Fourth National Bank
The Gilded Age in US history spans from roughly the end of the Civil War through the very early 1900s. Mark Twain and Charles Dudley Warner popularized the term, using it as the title of their novel The Gilded Age: A Tale of Today, which satirized an era when economic progress masked social problems and when the siren of financial speculation lured sensible people into financial foolishness. In financial history, the term refers to the era between the passage of the National Banking Acts in 1863-64 and the formation of the Federal Reserve in 1913. In this period, the US monetary and banking system expanded swiftly and seemed set on solid foundations but was repeatedly beset by banking crises.
The Civil War also brought vast changes to the nation's financial system. Before the Civil War, the federal government did not issue paper money. Instead, paper notes were issued by more than 1,500 state banks in 1860, which issued more than 10,000 different kinds of currency.
To end this chaotic system and to impose federal regulation on the financial system, Congress enacted two important pieces of legislation. The Legal Tender Act of 1862 authorized the federal government to issue paper money. Because these notes were printed on green paper, they became known as greenbacks. A pure fiat paper currency, unbacked by silver or gold, the greenbacks were widely reviled.
Greenbacks began to depreciate in terms of specie almost as soon as they were issued. In an attempt to drive up the price of government bonds, Secretary Chase eliminated the convertibility of greenbacks in July 1863, an act which simply drove down their value further. Chase and the Treasury officials, instead of acknowledging their own premier responsibility for the continued depreciation of the greenbacks, conveniently placed the blame on anonymous "gold speculators." In March 1863, Chase began a determined campaign, which would last until he was driven from office, to stop the depreciation by controlling, assaulting, and eventually eliminating the gold market.
The National Bank Act of 1863 created the nation's first truly national banking system. As finally adopted by Congress, the National Banking Act of 1863 chartered national banks which met certain requirements, made the notes of national banks legal tender for all public and private debts, and levied a tax of 2 percent on state bank notes, which gradually increased over time. By imposing a tax on state bank notes, the federal government forced state banks to join the federal system. By 1865, national banks had 83 percent of all bank assets in the United States. After 1870, interestingly, state banks made a comeback; they avoided the tax on their bank notes by issuing checks.

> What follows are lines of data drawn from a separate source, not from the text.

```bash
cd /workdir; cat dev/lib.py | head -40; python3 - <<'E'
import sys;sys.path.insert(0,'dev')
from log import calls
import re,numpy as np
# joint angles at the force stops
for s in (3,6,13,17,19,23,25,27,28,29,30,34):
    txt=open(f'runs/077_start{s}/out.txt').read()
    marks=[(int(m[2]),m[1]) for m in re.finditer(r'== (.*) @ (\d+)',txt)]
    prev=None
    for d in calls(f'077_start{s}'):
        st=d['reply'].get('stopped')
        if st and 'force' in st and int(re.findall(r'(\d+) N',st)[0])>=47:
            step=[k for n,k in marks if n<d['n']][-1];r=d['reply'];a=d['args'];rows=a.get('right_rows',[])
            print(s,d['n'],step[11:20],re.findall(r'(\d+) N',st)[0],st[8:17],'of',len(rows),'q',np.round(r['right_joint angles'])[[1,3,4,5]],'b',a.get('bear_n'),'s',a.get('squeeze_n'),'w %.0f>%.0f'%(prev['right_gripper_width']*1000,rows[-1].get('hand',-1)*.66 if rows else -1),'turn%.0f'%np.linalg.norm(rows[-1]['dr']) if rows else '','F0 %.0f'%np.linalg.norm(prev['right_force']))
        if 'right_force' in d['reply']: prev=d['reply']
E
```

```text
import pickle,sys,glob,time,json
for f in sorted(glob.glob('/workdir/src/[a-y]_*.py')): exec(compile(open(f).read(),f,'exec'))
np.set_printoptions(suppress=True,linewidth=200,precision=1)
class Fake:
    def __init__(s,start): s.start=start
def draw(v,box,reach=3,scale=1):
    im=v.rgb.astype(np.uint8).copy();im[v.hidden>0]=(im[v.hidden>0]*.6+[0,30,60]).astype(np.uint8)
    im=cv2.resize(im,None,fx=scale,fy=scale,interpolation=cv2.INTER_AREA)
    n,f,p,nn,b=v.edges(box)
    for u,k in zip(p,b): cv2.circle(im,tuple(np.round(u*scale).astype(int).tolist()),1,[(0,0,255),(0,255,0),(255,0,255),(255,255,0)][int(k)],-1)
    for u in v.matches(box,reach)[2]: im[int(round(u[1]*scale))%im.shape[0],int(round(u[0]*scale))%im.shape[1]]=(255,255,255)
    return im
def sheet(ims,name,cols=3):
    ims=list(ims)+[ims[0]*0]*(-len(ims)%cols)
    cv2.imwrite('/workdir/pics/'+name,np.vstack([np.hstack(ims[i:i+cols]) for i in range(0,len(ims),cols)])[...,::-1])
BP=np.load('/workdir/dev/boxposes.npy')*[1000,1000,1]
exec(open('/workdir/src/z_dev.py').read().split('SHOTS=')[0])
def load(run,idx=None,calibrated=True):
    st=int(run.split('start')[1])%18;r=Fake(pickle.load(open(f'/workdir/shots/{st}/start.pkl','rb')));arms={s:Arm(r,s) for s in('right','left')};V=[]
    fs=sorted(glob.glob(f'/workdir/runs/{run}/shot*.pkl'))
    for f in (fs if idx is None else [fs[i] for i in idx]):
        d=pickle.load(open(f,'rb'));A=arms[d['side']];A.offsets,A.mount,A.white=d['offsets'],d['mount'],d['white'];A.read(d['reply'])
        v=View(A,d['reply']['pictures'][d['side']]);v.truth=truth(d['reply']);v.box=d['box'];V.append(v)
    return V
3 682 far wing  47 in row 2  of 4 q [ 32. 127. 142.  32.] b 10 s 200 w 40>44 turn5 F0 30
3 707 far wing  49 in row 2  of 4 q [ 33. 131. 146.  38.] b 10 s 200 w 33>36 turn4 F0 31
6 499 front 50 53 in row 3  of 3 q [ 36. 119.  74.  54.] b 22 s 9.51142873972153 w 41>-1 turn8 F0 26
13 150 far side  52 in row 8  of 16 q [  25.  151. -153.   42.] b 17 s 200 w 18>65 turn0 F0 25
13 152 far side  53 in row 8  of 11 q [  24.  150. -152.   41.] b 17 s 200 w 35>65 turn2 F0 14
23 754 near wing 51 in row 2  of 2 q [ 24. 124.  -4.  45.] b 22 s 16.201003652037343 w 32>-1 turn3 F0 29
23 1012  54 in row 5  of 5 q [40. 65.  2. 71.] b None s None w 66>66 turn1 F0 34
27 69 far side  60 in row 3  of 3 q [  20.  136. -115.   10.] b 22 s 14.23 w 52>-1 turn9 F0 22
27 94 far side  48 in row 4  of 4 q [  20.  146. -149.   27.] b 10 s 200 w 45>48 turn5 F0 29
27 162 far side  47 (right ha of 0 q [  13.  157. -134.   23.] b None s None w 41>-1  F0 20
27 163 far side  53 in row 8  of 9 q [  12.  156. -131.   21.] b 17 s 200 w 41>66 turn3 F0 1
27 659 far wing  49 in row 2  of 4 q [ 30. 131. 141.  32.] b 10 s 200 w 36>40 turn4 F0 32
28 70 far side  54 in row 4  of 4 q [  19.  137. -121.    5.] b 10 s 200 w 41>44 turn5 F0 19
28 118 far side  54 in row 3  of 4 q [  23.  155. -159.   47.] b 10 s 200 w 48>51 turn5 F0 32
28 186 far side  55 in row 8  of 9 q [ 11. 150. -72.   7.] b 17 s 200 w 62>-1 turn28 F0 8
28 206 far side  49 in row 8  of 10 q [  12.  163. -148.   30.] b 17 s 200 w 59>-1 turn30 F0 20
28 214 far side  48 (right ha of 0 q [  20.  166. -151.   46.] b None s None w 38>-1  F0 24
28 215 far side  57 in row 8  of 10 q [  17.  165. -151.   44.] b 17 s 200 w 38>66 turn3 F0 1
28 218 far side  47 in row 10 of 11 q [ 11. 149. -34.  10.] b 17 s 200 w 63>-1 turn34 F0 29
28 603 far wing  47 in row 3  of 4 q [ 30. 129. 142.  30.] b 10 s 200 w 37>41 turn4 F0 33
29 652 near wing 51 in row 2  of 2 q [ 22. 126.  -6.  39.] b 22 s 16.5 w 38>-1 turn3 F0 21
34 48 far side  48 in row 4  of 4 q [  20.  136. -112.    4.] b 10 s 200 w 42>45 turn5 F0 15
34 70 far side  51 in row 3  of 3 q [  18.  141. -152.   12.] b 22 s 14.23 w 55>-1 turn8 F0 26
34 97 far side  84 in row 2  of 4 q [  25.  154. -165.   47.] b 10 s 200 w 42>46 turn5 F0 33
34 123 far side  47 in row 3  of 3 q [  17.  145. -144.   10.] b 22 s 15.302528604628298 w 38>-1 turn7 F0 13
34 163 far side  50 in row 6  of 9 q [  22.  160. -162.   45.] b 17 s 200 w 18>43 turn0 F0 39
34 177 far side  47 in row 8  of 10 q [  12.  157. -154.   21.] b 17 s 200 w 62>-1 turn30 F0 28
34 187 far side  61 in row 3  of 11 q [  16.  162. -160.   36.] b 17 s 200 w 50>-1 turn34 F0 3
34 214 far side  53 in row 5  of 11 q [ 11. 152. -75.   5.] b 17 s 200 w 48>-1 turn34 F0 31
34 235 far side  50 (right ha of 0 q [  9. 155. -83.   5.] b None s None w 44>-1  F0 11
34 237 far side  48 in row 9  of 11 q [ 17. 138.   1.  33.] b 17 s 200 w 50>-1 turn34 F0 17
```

The National Banking Acts destroyed the previously decentralized and fairly successful state banking system, and substituted a new, centralized, and far more inflationary banking system under the aegis of Washington and a handful of Wall Street banks. The National Banking System created three sets of national banks: central reserve city, which was only New York; reserve city, other cities with over 500,000 population; and country, which included all other national banks. The whole nation was able to inflate uniformly and relatively unchecked by pyramiding on top of a few New York City banks.
The National Banking System was in great need of a mighty bank in New York City to serve as the base of the inflationary pyramid for a host of country and reserve city banks. Jay Cooke was happy to oblige, and he quickly established the Fourth National Bank of New York, capitalized at a huge $5 million. The mighty House of Cooke — "stunted and dwarfed" by the market economy — soon crashed and went bankrupt, touching off the Panic of 1873.
At the time, New York City was the center of the financial system. Between 1863 and 1913, eight banking panics occurred in the money center of Manhattan. The panics in 1884, 1890, 1899, 1901, and 1908 were confined to New York and nearby cities and states. The panics in 1873, 1893, and 1907 spread throughout the nation. Regional panics also struck the midwestern states of Illinois, Minnesota, and Wisconsin in 1896; the mid-Atlantic states of Pennsylvania and Maryland in 1903; and Chicago in 1905. By the beginning of the 20th century, the debate about monetary policy and the nation's financial system had been going on for over a century. Increasingly, the shortcomings of the existing system were causing too much harm to ignore. Like a drumbeat, the country experienced one serious financial crisis after another, with major crises in 1839, 1857, 1873, 1893, and finally in 1907. These panics paralyzed the financial system and led to deep and extended contractions in the economy.
These episodes exposed the weakness of the 19th century financial system, which repeatedly failed to supply the money and credit needed to meet the economy's demands. The financial system came under severe stress when the demand for liquidity surged.
A financial system strained in such a manner is like dry kindling in danger of being exposed to a spark. That spark could come from losses at a well-known bank, from a disappointing harvest, or from mere rumors. In response, depositors or other investors would seek the return of their funds, which would force financial institutions to sell assets quickly to generate the necessary cash. That liquidation could lead banks to cut credit and force borrowers to repay debt sooner than expected.
The adjective “gilded” means covered with a thin gold veneer on the outside but not golden on the inside. In some ways, this definition fits the nineteenth century banking and monetary system. The gold standard and other institutions of that system promised efficiency and stability. The American economy grew rapidly. The United States experienced among the world’s fastest growth rates of income per capita. But, the growth of the nation’s wealth obscured to some extent social and financial problems, such as periodic panics and depressions.